It was decided, at Anne’s suggestion, that Susan be
made to show up for school a half-hour earlier than everyone else,
and stay for a half-hour detention every day for two weeks. This
Solomon-like decision was praised far and wide, by everyone except
Susan, who wasn’t the least bit pleased, and Faith Feldstein, who
still didn’t believe a girl had thrown a stink bomb, so a
conspiracy surely was afoot. She resigned from the Board of
Education in protest, but virtually no one noticed. Oliver Stone
was reportedly interested in the movie rights briefly, but moved on
to something else.

Punishment for Stephanie and Legs was not so easy to
enforce. There were rumors they were domiciled in the Cayman
Islands, but an investigation by the FBI turned up nothing. Later,
whispers surfaced that Stephanie had gotten fed up with Legs and
thrown him off a yacht in shark-infested waters, but those
could-n’t be substantiated, either.

Louise Gibson died three months later after a blood
vessel burst in her nose. Medical science couldn’t explain it, but
there were numerous explanations for the two million dollars found
in seventeen different certificates of deposit in Louise’s name
after she died. They were, eventually, confiscated by the Federal
Government, which will probably use them to pay for bribes that
will cover up the next scandal. The world’s not perfect, you
know.

Jason Gibson continued at the Pringley School, his
tuition paid by a blind trust, until graduation. He was accepted at
Harvard, but chose to go to Rutgers instead. There was definite
potential in that boy.

Louis Junior graduated from Georgetown and took a
job working for People for American Values. Strangely, that
organization folded its tents six months later, citing diminished
donations, and as of this writing, Louis Gibson Jr. is looking for
work in government or finance.

Life at my house slowly settled back into a routine.
Ethan continued to walk Warren first thing every morning, even when
the weather turned colder. Leah never failed to take the dog out
after school, and Abby always gave him a long walk after dinner.
Our routine was unalterably adjusted to accommodate Warren.

To cut down on the number of odiferous incidents
that occurred during the night, I fell into the habit of giving him
a walk just before bed. But Warren continued to favor my carpet
over the curb, and the smell in my office became unbearable.

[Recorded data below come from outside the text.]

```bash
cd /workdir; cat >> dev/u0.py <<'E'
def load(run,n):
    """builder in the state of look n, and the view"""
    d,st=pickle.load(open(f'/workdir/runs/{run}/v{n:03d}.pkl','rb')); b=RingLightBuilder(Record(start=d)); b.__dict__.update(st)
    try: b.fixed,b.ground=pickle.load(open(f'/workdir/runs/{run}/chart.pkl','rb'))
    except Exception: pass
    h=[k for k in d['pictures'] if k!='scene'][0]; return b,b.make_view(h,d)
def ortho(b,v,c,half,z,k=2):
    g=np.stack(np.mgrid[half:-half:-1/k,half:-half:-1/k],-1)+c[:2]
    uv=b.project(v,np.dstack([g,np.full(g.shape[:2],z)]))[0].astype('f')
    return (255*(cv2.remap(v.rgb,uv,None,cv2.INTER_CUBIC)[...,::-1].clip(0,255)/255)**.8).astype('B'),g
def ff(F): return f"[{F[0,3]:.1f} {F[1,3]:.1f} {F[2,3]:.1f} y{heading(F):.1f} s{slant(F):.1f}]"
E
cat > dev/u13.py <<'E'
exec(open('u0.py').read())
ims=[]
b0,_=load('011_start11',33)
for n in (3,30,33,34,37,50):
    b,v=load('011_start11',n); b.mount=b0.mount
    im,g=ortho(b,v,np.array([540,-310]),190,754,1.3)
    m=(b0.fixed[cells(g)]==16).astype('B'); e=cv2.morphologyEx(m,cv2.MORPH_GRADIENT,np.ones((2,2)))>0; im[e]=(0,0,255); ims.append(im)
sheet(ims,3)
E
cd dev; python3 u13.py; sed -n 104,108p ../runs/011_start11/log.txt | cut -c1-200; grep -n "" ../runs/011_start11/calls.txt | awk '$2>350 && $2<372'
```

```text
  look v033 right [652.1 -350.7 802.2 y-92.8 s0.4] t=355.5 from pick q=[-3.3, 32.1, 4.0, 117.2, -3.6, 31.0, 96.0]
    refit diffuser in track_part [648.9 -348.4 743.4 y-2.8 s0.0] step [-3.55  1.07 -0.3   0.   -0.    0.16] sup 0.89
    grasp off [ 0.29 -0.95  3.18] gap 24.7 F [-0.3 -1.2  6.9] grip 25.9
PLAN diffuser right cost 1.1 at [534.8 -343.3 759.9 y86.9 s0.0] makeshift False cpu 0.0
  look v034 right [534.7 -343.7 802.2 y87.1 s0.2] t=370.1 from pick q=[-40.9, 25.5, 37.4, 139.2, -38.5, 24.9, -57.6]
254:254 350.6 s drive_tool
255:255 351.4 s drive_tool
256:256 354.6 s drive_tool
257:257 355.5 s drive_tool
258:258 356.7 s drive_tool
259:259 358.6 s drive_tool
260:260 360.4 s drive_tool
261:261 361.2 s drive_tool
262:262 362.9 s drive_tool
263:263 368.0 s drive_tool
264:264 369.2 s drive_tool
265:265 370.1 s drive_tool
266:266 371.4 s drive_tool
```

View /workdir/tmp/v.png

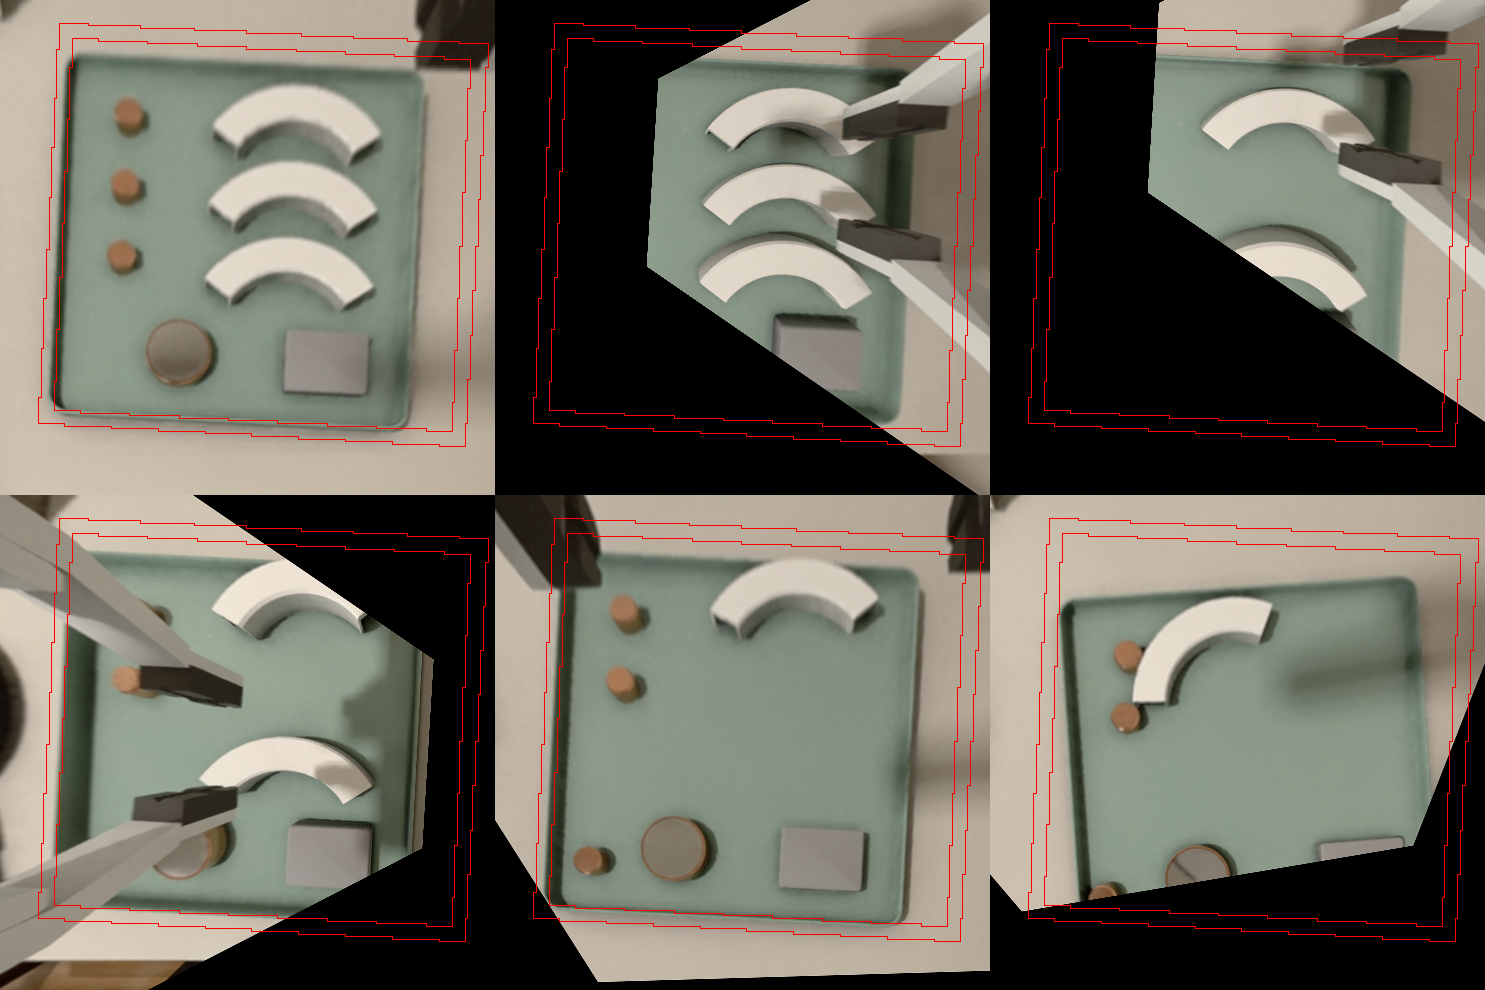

So, on an unusually warm November afternoon, I was
moving all my office furniture so I could pull up the rug. Preston
Burke had offered to do the work, but he was busy repairing the
water damage in the kitchen ceiling, and I didn’t want him to be
distracted. So I took an afternoon off to get down to hardwood
floors in my office.

I was pulling up the rug in the corner just to the
left of my desk, where the bookcase generally stands, and thinking
that in retrospect, it all began with the lizard, when the phone
rang. The caller ID provided no return number, but it did note that
the call was coming from California, so I gave up the opportunity
to pull up tackless installation strips for a moment or two, and
answered it.

“Hello?”

“I’m trying to reach Aaron Tucker.”

“You’ve succeeded.”

“Aaron. This is Glenn Waterman of Beverly Hills
Films. We read your script,
The Minivan Rolls for Thee
, and
we really liked it.”

“Who is this, really?”

Waterman laughed. “That’s the kind of humor we found
so wonderful in the script,” he said. “We’d like you to come out
here for a few days so we can discuss it, with an eye toward an
option.”

“You’re paying for my airfare, car, and hotel?” I
asked.

“Yes,” chuckled Waterman. “We’re very excited about
the script. We’ll happily pick up the tab.”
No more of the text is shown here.